Minister of Works David Umahi shared this update during a stakeholders’ meeting after inspecting the project site, focusing on the Lagos section.
Umahi highlighted a 5-kilometre stretch where refuse buried over ten metres deep rendered the soil unusable for the road’s foundation.
“That was not captured in the original design,” he said. “We are reworking the design in those areas, and naturally, this may result in some variation in cost — but it is a necessary intervention.” While the initial 700-kilometre highway cost was pegged at N15 trillion, no specific figures for the adjustment were provided.
He also revealed a major redesign near the Lekki Free Trade Zone and Dangote Refinery to support industrial logistics, especially for heavy trucks. “We are now building a flyover that has a span of 60 metres. And then the next span is 41.6 meters, counterbalanced by the next span, and then the rest is 22, 23 meters,” Umahi explained. “So we are flying over Dangote’s refinery, fertiliser plant, and other conflict points.”

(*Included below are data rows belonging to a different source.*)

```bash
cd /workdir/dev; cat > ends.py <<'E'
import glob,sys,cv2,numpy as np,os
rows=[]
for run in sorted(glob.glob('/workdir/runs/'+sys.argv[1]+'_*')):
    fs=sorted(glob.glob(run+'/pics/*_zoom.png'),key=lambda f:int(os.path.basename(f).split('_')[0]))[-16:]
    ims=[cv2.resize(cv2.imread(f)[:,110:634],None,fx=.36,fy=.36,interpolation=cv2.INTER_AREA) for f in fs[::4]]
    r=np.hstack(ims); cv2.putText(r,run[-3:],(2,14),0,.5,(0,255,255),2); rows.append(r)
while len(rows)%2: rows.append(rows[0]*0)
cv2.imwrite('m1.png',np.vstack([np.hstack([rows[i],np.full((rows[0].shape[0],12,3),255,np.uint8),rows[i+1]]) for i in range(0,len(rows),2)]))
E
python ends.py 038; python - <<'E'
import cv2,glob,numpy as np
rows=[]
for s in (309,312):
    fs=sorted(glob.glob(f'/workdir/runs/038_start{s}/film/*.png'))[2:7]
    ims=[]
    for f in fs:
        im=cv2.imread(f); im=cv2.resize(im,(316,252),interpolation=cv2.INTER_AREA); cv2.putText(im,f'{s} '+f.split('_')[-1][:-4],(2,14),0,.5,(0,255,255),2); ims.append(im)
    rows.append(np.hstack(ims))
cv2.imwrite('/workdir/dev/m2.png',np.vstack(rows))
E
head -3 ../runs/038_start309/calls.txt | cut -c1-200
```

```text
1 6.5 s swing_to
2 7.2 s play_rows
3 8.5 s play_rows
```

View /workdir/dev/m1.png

These adjustments, he said, ensure industrial access while safeguarding the road’s durability, contributing to the evolving cost. Additionally, the highway’s pavement is being elevated to first-floor building levels to combat future flooding and sea level rise over the next 50 years. “We are building for resilience,” Umahi affirmed, aligning with global best practices.
He stressed that President Bola Tinubu’s directive to minimise property demolition shaped these changes.
“The president gave us a clear mandate: don’t destroy people’s properties unnecessarily,” Umahi said.
Retaining walls and flyovers have been employed to reduce displacement.
The 700-kilometre, 10-lane smart expressway, complete with rail provisions and economic zones, is under construction. Umahi underscored its broader vision: “We are not just building a road; we are building the backbone of Nigeria’s economic future.”